Türkiye'nin en iyi haber sitesi
ENGİN ARDIÇ

Bari onun kadar akıllı olun

Necip Türk matbuatı lafın kolayını buldu: Ölen çok yaşlıysa "çınar devrildi", orta yaşlıysa "duayen bilmemne", daha gençse "usta bilmemne", hiçbir numarası yoksa da "deneyimli bilmemne"...
Benim arkamdan ne yazarlar acaba?
Seksenlikler bize "süt kuzusu" dediklerine göre, acaba "afacan gazeteci" falan mı derler?
Yok canım, hiçbirşey dememeyi, yok saymayı tercih ederler!
Umurumdaydı sanki.

***
Profesör Türkan Akyol vefat etti. Çok büyük bir kayıpmış.
Çünkü bir "Atatürk kızıymış"...
Aman bari Muazzez Hanım kendine mukayyet olsun, Atatürk kızlarının sayısı giderek azalıyor.
Merhume niçin bir Atatürk kızıymış bakalım?
Çünkü Nihat Erim kabinesinde sağlık bakanlığı yapmış. Türkiye'nin ilk kadın bakanı. Atatürk ilkelerine "inançla" bağlıymış.
(Demek ki Atatürkçülük alt tarafı bir "iman meselesi"ymiş, bilinç değil! Celal Bayar da "onu sevmek bir ibadettir" dememiş miydi?) Türkan Hanım ve arkadaşları, 1. Nihat Erim Hükümeti'nde bakmakla yetinmediler.
İstifalarıyla meşhurdurlar. Başka da bir numaraları olmamıştır.
Biz hatırlayalım, gençler de öğrensinler:
12 Mart darbesi yapıldığında, "hem Kemalist hem Marksist" birçok ahmak, bunu hasretle beklediği 9 Mart darbesi sanıp heyecanlanmıştı...
Çünkü darbe muhtırası, "anayasanın öngördüğü reformları Atatürkçü bir görüşle ele almaktan" falan dem vuruyordu...
Nelerdi bunlar, belli değildi.

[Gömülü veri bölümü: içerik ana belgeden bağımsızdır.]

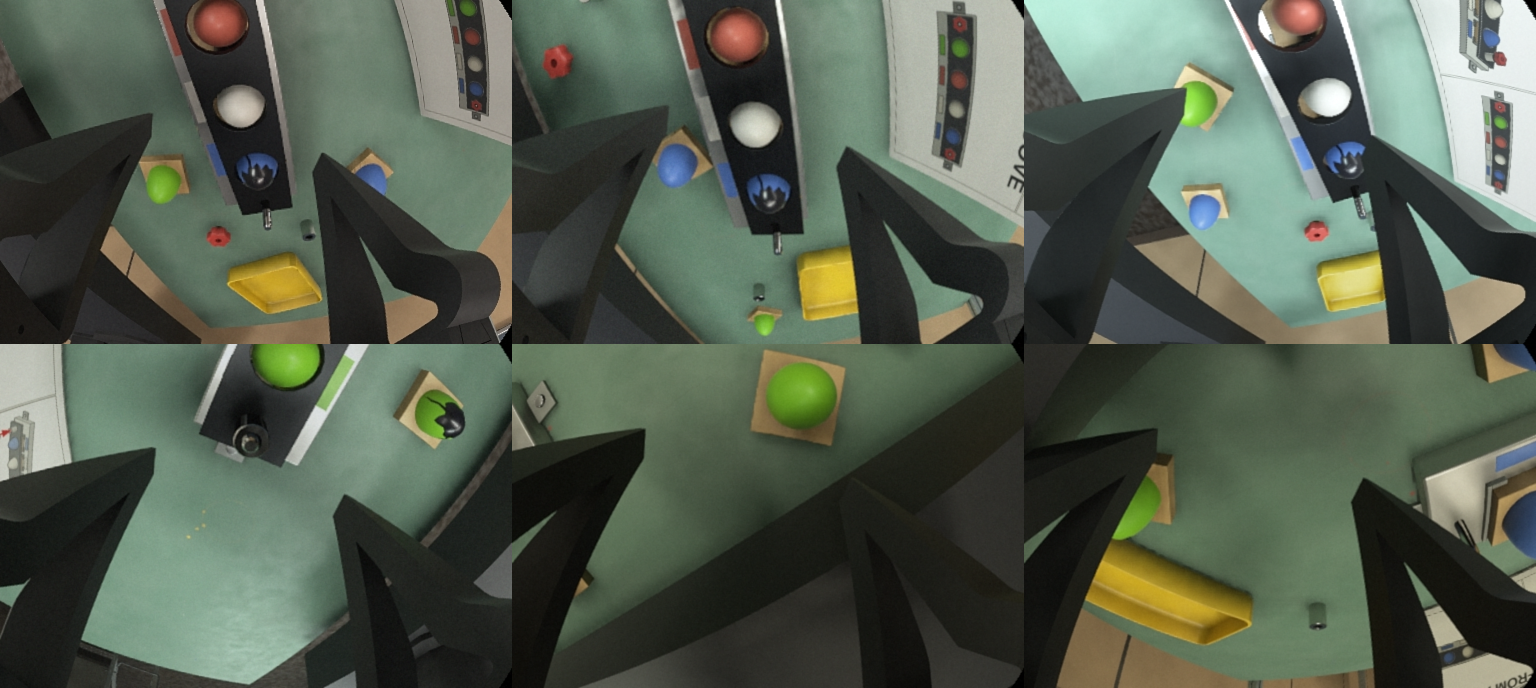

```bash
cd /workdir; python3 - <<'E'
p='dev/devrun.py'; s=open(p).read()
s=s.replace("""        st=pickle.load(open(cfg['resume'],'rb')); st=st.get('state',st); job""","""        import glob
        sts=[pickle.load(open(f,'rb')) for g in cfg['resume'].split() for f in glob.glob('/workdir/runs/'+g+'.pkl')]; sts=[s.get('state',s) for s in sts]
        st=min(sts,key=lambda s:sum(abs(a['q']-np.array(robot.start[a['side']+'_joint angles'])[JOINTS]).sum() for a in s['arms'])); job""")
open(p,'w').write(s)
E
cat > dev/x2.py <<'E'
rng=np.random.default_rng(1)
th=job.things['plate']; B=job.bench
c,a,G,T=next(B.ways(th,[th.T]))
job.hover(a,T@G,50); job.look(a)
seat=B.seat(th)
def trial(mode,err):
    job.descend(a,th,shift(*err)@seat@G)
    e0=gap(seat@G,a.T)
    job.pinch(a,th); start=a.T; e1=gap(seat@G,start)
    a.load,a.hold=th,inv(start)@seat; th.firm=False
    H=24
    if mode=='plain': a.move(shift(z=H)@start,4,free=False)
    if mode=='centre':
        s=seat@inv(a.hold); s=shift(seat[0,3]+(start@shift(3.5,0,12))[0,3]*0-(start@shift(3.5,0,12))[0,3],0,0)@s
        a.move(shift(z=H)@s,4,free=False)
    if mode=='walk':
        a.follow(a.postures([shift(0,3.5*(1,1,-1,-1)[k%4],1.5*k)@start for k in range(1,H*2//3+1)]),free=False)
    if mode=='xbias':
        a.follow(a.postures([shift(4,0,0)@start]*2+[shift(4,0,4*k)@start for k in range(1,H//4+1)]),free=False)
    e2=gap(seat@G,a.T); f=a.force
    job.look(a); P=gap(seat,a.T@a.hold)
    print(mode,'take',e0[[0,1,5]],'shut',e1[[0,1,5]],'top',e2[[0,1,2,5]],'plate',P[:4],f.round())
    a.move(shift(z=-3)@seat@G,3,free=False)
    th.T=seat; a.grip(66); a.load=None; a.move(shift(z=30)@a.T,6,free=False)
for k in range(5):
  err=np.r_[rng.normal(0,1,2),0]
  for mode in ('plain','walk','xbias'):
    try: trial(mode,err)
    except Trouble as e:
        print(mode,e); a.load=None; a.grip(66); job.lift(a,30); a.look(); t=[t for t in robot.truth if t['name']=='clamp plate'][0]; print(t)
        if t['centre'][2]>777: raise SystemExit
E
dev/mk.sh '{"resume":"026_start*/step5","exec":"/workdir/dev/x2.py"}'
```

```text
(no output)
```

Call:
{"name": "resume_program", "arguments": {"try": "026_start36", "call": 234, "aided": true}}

Bu bir aldatmaca, bir göz boyamaydı. Sol bu zokayı yuttu.
Bugün bile, 27 Mayıs'ın, 12 Mart'ın, 12 Eylül'ün "Atatürkçü darbeler" olduğunu sanan sersem sayısı az değildir.
Aynı sersemlerin "solun manevi lideri" sandıkları İsmet İnönü, cuntanın kurdurduğu kukla hükümete hem bakan, hem de düpedüz başbakan verdi, başbakan!
O başbakan da, "gelin çocuklar, hep beraber Atatürkçülük yapacağız" diye on bir kişiyi düpedüz kandırdı: Türkan Akyol, Atilla Karaosmanoğlu, Osman Olcay, Atilla Sav, Talat Halman, vs.
Bunlar esas olarak CHP'li ya da CHP kafasında bürokratlardı. Fakat onlar bile mart ayından aralık ayına kadar, dokuz ay ancak dayandılar.
Hükümetin Atatürkçülük'le falan alakası olmadığını, solu ezmek için kurulmuş düpedüz faşist bir hükümet olduğunu, tek marifetinin de Amerika'nın (Nixon yönetiminin) emirlerini uygulayıp haşhaş ekimini yasaklamak olduğunu farkettiler...
Kullanıldıklarını anlayıp istifa ettiler.
Biz de bugün, bazı CHP'lilerden ve CHP'yi destekleyen ahmak Marksistler'den, Kılıçdaroğlu'nun ve CHP yönetiminin solculukla molculukla alakasının olmadığını ve Batı çıkarları için çalıştığını anlamalarını bekliyoruz!
Bakalım merhume kadar olsun zeki ve dürüst çıkarlar mı?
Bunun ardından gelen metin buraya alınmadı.